The question is: can you comprehend musical sound? Is it reflected by the relentless pursuit of memorabilia and concerts, recognition and repetition of guitar notes or the alphabetical summary of chords? Are those really the parameters that gauge its understanding? Is its meaning confined to acoustic or electronic sounds? Is it about being able to recognize musicians by their Christian names? Is it about crashing gigs and sharing musical notes? Is the definition of sound confined to music or is there more to it than we care to admit?
Isn’t it really all about what sound does to us rather than what we do to it? When we receive more than we can give, we are overwhelmed by this imbalance. A looming, holistic shadow falls on us and we play and dance in its shade. For us to enjoy anything, it must overwhelm us. One beep, one twinge can turn us upside down and inside out. It takes one sound to break the silence. The presence as well as the absence of sound is overwhelming. So can we fathom its depth?
Sound permeates and transfuses through all matter – tangible and intangible – holding and releasing us in every moment. The smile it brings to our tired, weary lips is cosmic, moving from one heart to another. It transcends from the known to the unknown and vice versa in a relentless pursuit of its muse. It finds you without seeking.

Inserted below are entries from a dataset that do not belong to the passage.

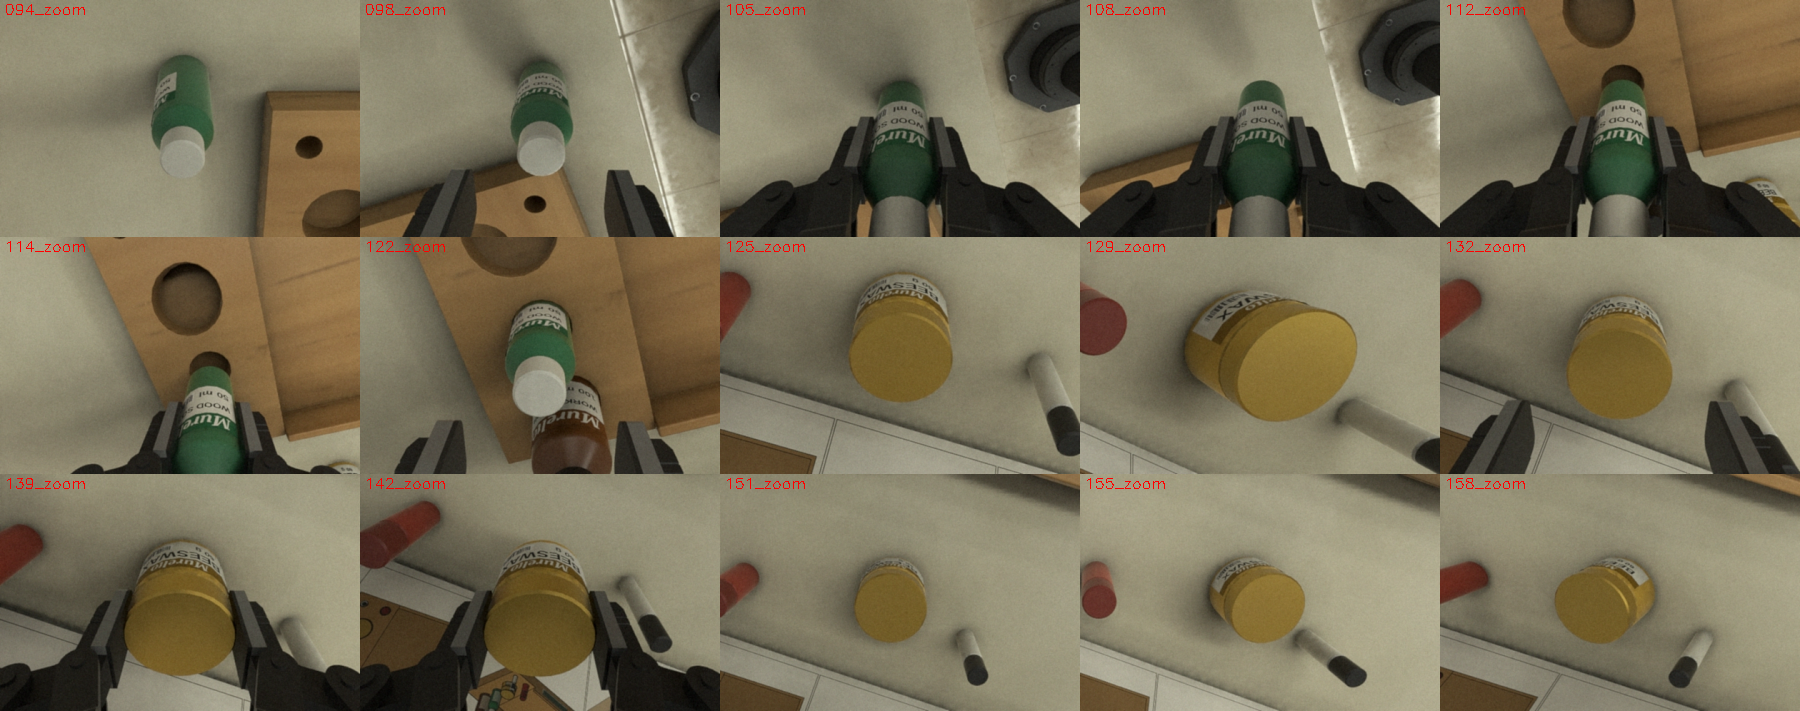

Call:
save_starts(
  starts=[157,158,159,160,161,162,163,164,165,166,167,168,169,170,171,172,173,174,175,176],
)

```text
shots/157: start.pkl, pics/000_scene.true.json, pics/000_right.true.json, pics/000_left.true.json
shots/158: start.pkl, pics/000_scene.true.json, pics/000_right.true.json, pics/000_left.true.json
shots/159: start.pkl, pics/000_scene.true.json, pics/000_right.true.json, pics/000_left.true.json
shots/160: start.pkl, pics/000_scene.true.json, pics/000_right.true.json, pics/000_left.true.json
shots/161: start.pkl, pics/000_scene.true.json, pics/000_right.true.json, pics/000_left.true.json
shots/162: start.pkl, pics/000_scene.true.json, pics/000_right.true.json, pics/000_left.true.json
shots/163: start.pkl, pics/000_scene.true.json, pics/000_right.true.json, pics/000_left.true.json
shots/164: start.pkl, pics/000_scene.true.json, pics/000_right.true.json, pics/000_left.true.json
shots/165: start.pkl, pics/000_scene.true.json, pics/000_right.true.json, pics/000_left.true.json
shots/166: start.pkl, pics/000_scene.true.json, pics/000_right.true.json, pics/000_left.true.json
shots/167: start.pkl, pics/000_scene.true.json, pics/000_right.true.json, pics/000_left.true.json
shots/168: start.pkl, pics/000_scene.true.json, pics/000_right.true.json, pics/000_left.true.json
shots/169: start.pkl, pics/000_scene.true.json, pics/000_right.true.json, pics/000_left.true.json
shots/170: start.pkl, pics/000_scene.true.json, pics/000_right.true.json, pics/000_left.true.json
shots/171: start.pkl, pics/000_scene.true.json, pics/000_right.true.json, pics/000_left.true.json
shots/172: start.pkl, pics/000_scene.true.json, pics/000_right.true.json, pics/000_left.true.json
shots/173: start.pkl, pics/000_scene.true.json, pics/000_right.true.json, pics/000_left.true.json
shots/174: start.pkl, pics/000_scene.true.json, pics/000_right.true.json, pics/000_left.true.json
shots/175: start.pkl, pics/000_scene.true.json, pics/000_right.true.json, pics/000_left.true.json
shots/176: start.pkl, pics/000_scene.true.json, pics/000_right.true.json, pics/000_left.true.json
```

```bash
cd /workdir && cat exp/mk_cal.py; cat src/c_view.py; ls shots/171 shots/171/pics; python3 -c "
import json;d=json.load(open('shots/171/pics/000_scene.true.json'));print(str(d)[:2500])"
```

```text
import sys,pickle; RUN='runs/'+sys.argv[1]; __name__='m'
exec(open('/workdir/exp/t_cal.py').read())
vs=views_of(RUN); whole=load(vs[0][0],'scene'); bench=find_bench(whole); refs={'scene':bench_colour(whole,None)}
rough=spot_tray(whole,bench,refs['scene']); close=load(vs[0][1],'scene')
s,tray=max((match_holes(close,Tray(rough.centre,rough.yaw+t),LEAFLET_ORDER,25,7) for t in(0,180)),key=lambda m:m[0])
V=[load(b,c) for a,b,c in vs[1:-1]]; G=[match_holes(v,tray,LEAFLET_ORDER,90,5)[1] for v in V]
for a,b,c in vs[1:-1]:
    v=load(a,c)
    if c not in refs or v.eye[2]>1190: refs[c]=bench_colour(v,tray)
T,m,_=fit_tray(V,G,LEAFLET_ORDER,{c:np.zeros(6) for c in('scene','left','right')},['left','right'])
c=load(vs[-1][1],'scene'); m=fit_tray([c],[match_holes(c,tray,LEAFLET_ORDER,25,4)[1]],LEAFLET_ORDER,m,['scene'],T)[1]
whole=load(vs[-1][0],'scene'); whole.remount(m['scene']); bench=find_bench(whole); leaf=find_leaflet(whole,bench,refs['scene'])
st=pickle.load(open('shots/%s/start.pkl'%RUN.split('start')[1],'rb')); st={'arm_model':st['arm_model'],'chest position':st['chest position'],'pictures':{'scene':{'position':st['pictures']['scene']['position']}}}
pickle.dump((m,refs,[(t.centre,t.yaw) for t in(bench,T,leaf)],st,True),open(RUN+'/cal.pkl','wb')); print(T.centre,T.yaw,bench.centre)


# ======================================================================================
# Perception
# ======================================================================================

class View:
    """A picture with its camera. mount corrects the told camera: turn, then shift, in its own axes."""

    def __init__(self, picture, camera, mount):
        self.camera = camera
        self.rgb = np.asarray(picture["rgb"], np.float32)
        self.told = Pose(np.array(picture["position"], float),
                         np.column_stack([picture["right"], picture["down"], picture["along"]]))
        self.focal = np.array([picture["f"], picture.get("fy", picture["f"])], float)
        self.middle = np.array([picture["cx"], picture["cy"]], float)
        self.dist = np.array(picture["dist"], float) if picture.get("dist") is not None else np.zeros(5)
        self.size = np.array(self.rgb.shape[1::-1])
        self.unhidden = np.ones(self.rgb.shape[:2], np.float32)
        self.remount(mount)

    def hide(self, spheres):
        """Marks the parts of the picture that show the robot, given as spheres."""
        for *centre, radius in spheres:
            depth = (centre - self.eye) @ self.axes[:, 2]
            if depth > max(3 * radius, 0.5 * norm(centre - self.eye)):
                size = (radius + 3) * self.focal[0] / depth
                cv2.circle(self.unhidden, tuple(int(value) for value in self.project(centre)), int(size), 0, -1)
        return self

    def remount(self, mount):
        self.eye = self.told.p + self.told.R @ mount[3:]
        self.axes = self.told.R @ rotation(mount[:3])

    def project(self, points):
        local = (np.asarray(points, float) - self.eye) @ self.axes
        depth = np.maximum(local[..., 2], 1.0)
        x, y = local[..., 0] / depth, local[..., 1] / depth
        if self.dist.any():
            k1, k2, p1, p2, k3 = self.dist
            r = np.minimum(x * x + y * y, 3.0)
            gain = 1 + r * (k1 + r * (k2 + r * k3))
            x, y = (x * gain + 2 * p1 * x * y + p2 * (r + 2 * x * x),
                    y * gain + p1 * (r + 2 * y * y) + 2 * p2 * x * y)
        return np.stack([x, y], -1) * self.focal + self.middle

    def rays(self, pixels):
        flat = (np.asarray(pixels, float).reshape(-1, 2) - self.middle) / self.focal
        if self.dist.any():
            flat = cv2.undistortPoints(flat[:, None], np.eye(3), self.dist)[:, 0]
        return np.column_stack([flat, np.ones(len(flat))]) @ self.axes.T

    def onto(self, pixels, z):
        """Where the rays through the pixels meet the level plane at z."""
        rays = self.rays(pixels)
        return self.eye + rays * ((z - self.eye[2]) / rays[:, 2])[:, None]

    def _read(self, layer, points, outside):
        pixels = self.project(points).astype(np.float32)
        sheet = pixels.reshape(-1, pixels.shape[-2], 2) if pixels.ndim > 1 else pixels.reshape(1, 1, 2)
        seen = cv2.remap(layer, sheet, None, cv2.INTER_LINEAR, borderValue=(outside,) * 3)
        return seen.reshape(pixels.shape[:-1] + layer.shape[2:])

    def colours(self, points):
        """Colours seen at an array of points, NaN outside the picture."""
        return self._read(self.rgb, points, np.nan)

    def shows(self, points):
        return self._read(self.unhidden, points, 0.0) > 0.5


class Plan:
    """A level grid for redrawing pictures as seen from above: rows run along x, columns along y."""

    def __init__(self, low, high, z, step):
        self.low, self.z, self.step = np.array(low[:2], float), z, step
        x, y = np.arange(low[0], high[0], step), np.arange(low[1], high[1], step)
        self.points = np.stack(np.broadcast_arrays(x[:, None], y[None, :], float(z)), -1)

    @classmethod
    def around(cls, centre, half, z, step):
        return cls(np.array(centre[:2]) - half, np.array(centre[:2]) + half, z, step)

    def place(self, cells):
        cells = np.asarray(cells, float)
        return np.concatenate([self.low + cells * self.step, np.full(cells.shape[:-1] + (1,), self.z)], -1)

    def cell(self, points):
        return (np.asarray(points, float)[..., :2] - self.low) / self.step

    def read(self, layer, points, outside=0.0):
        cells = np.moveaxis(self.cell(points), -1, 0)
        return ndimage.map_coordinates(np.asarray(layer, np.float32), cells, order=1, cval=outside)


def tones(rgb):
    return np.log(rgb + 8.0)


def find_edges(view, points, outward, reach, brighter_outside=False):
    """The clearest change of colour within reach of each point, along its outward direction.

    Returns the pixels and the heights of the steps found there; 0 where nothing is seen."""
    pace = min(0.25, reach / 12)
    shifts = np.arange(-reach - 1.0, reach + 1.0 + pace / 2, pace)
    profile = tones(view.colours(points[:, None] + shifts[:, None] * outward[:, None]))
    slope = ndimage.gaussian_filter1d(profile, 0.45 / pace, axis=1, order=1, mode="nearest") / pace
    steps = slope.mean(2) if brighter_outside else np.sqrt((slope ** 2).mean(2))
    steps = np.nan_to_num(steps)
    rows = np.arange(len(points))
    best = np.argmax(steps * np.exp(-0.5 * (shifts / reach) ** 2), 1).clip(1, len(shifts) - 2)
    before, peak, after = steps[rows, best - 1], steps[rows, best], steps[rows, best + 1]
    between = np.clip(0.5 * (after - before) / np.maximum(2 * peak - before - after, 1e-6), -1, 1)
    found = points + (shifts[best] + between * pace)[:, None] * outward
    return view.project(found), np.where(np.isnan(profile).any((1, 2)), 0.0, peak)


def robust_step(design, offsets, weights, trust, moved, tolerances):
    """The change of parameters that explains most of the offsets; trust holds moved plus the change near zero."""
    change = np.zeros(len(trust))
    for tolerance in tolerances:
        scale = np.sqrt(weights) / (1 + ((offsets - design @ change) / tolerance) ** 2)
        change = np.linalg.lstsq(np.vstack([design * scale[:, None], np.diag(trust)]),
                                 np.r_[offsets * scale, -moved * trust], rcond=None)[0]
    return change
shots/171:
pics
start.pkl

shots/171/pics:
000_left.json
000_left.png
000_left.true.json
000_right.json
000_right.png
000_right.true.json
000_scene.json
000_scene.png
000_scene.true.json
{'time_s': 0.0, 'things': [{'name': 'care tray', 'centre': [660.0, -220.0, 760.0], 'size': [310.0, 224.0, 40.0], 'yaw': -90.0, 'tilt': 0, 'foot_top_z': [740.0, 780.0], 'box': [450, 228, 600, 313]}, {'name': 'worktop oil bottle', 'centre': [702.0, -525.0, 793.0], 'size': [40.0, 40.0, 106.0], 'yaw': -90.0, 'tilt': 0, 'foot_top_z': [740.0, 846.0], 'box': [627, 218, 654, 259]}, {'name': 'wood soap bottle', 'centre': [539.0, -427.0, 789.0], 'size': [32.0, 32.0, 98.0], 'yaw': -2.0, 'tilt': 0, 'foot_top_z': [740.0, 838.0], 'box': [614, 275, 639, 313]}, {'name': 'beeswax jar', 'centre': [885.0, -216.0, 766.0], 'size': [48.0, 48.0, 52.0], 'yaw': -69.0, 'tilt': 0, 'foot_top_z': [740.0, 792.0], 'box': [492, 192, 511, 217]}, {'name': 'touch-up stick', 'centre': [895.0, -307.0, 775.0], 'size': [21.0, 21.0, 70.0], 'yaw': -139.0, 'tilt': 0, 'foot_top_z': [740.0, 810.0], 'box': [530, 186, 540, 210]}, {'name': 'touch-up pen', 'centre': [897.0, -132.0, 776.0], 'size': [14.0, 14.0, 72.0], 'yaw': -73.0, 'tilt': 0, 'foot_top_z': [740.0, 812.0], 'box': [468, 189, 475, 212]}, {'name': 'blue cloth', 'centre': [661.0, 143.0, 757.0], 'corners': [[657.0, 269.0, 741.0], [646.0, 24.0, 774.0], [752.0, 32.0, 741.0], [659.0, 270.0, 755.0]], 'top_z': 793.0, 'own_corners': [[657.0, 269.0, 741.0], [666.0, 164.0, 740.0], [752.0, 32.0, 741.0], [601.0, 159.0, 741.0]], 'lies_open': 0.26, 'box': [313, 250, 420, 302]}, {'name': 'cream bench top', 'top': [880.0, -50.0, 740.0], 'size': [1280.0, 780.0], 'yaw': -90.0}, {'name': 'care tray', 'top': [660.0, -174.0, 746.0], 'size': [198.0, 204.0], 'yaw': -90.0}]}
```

Art is a song about the separation of the levels of consciousness and not of its attainment. If it was absolute, it would be speechless, indescribable, unpronounced and complete. There’d be no need for artists, art critics, littérateurs or collectors. Art is not a medium but a perpetual disconnect between the unknown and us. When parallels become one, when you can’t tell where art ends and the artist begins; that level of eternal freedom is a timeless drop in a euphoric vortex of all that is known and unknown. The distance between the artist and eternity is what keeps us creative. Artists fan their passion; indulge in their muse, perform a ritualistic song and dance to appease their art. They inculcate immense joy and pain, striking at the periphery of creation and imagination. Watching an artist at work is an art in itself. Their subtle discoveries are a joyful pain and a painful joy.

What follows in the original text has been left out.